GET /validators — List all active validators and their stakes

  • Response:
[
  {
    "address": "a1b2c3...",
    "stake": 1000000000000
  }
]
  • Note: Validators are sorted by stake amount (descending). Max 21 active validators.

DAG Endpoints

GET /round/:round — Vertices in a specific round GET /mempool — Pending transactions (top 100 by fee) GET /peers — Connected peers

Test Suite

cargo test --workspace --release

757 tests passing (all pass, 14 ignored jepsen long-running tests)

  • ultradag-coin: 146 unit + 399 integration tests
  • ultradag-network: 25 unit + 12 integration tests + 49 fault injection tests
  • ultradag-sdk: 2 doc tests

Test coverage includes: consensus safety, Byzantine fault tolerance, cryptographic correctness, double-spend prevention, staking lifecycle, supply invariants, state persistence, crash recovery, checkpoint production, fast-sync, equivocation evidence retention.

Architecture

3 crates, strict layering:

Crate Purpose
ultradag-coin Ed25519 keys, DAG-BFT consensus, StateEngine, staking, account-based state
ultradag-network TCP P2P: peer discovery, DAG vertex relay, state synchronization
ultradag-node Full node binary: validator + networking + HTTP RPC

Formal Verification

The consensus protocol has a TLA+ formal specification verified by the TLC model checker. Six invariants were checked exhaustively across 32.6 million states with zero violations:

  • Safety — No conflicting finalized vertices from the same validator in the same round
  • HonestNoEquivocation — Honest validators never equivocate
  • FinalizedParentsConsistency — All parents of finalized vertices are also finalized
  • TypeOK, RoundMonotonicity, ByzantineBound — Structural invariants

Verified at N=4 validators, 1 Byzantine, 2 rounds.
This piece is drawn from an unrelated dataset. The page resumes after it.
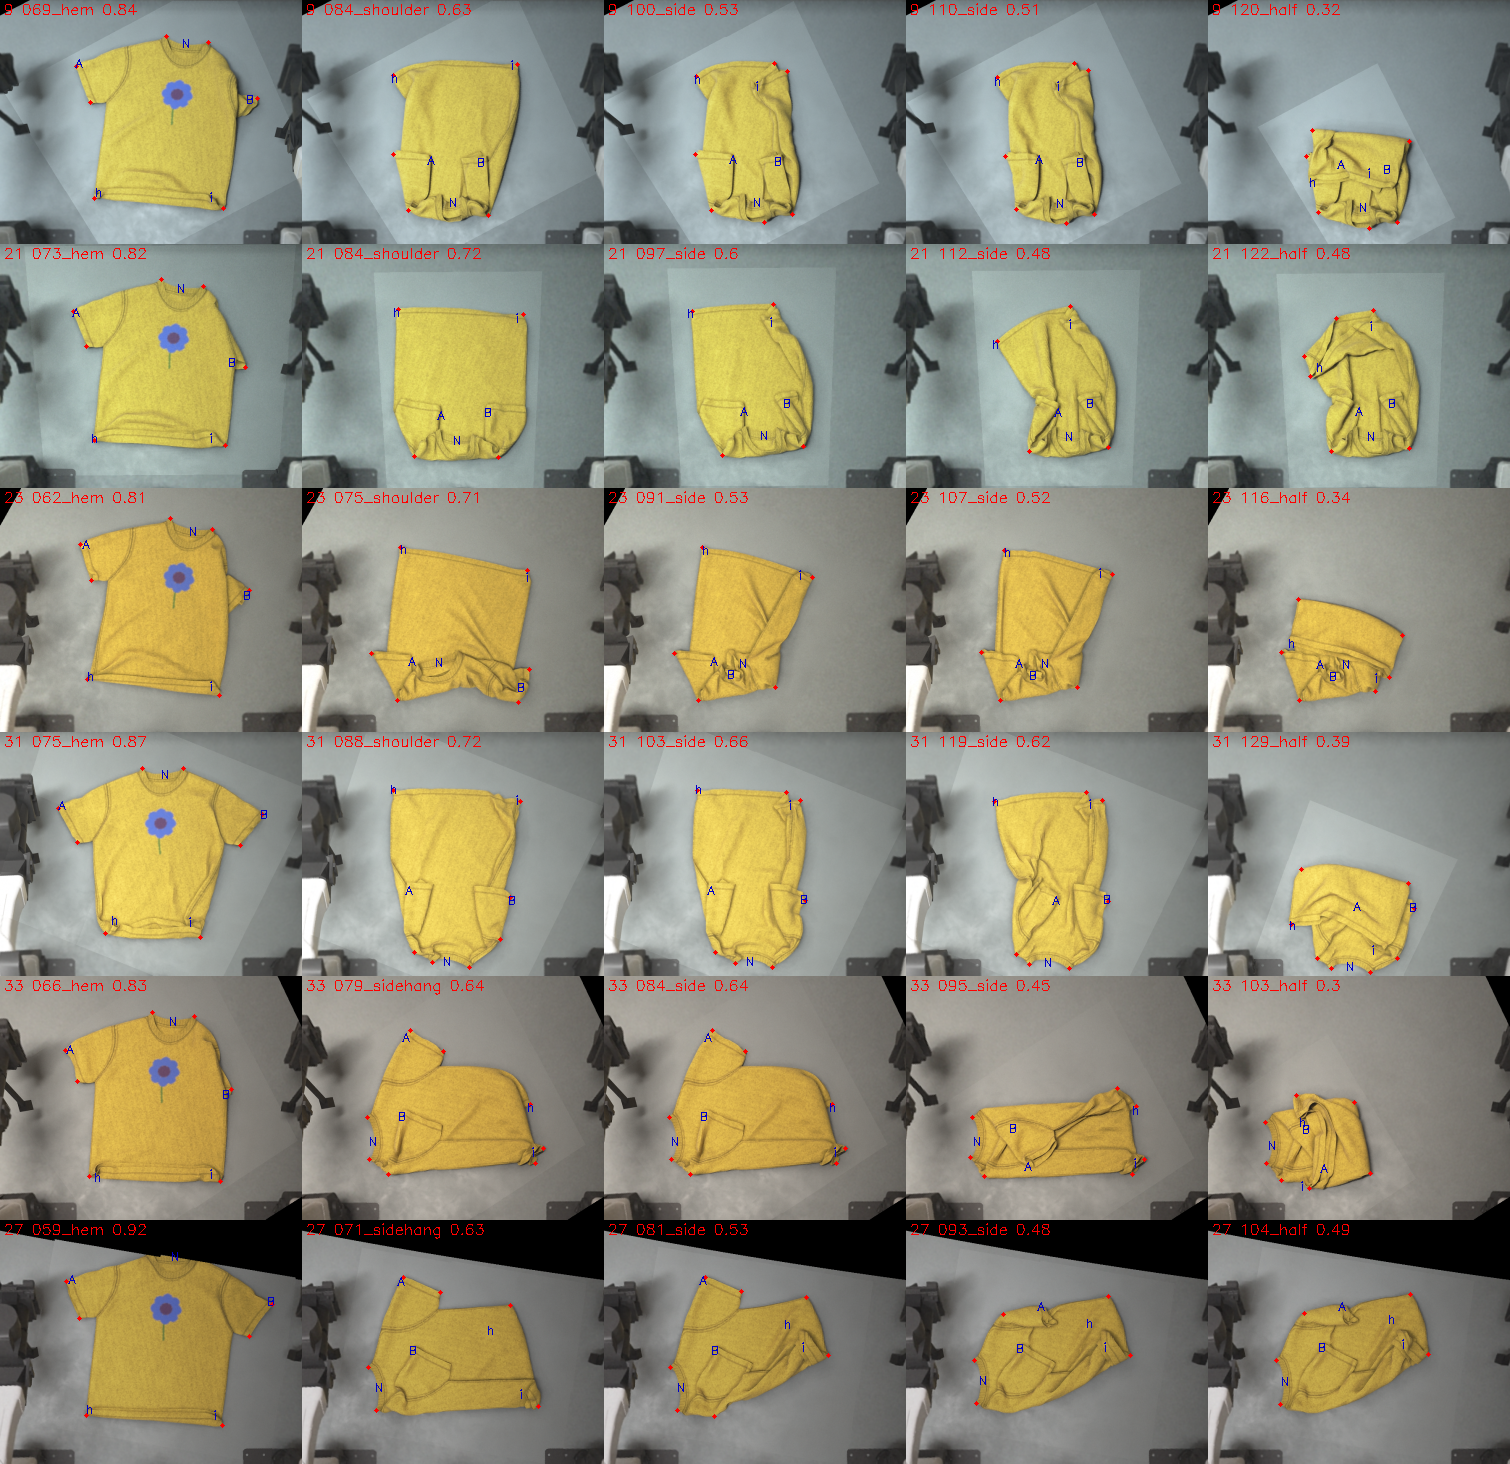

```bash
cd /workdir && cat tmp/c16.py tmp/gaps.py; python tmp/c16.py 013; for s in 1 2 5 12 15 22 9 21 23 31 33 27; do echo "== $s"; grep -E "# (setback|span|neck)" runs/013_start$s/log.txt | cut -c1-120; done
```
See formal/VERIFICATION.md for full results and limitations.

Known Limitations

  • Pre-staking emission: Total emission scales with validator count until first validator stakes. After staking activates, emission is fixed per round.
  • No per-peer rate limiting: Acceptable for current permissioned validator set.
  • Round synchronization: Nodes produce at independent round numbers, preventing in-round quorum. Finality happens via descendant accumulation across rounds.
  • Vertex ordering: O(V²) for the ordering step (not finality). Acceptable for <=21 validators.

Cryptography

  • Signing: Ed25519 via ed25519-dalek
  • Addresses: blake3(ed25519_public_key) — 32 bytes
  • Transactions: carry sender's public key for on-chain verification
  • DAG vertices: Ed25519-signed by the proposing validator
  • Block hashing: Blake3
  • Replay protection: NETWORK_ID prefix on all signable bytes

License

Business Source License 1.1 (BISL) - see LICENSE file.

Summary:

  • Free to use for operating validators, building wallets/explorers, and developing applications on UltraDAG
  • Cannot be used to launch competing blockchain networks
  • Converts to MIT License on March 10, 2030

About

Minimal DAG-BFT blockchain in Rust. Sub-4 MB full-node binary, 2–3 round deterministic finality, passkey-native wallets, runs on a $15 Raspberry Pi Zero 2 W. Built for IoT and machine-to-machine micropayments. Live testnet + 500k UDAG bug bounty.